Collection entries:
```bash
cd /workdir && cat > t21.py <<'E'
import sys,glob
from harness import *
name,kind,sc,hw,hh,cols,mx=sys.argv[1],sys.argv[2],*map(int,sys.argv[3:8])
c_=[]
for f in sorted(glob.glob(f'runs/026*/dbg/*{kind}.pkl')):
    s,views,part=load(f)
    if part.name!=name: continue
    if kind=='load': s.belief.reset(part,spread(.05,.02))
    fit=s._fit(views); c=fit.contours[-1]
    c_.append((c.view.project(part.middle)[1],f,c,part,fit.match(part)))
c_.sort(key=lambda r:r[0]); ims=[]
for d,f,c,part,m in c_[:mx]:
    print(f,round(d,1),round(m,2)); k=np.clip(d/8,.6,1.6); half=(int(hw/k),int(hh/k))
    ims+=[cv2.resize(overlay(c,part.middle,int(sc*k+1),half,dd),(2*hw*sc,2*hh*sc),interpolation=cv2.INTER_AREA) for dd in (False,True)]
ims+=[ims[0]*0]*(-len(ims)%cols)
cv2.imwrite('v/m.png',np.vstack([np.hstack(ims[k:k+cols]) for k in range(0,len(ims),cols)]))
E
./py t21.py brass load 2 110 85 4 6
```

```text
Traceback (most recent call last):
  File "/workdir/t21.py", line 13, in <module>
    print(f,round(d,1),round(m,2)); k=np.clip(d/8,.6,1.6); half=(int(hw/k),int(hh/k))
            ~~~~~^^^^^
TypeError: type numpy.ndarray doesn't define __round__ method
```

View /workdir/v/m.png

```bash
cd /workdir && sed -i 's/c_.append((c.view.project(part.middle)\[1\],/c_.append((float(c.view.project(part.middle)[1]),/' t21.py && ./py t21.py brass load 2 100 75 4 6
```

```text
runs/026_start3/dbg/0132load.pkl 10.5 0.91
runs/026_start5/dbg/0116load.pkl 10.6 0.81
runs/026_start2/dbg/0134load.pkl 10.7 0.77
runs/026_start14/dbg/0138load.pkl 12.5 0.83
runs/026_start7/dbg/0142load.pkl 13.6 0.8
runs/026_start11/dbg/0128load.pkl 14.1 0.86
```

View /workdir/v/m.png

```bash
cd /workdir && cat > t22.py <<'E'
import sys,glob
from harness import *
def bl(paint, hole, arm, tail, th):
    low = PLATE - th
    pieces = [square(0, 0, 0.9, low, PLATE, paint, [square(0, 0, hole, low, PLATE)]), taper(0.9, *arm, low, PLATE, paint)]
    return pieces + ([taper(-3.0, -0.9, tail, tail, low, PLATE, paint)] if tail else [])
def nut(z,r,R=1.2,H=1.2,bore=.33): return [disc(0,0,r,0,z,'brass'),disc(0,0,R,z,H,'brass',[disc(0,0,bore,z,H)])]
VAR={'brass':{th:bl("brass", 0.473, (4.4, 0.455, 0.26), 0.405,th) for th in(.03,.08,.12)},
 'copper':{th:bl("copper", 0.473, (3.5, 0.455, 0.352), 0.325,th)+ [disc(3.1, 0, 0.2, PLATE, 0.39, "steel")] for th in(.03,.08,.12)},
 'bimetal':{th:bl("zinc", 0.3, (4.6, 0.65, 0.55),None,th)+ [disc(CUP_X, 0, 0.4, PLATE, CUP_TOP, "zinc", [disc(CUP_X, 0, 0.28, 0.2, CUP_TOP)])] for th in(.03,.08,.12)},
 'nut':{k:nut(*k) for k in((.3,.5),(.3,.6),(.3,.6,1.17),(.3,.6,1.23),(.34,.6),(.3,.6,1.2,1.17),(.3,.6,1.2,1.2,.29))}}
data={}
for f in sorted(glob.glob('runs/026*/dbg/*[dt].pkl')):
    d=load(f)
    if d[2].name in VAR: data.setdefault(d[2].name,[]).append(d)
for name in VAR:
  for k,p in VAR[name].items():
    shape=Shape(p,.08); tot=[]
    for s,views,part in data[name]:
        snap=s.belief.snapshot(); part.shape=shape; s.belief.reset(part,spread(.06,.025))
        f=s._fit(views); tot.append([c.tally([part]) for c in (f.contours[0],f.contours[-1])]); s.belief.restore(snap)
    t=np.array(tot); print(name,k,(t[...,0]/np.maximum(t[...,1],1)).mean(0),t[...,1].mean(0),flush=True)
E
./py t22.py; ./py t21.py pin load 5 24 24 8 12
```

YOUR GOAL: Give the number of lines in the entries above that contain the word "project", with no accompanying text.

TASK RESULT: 2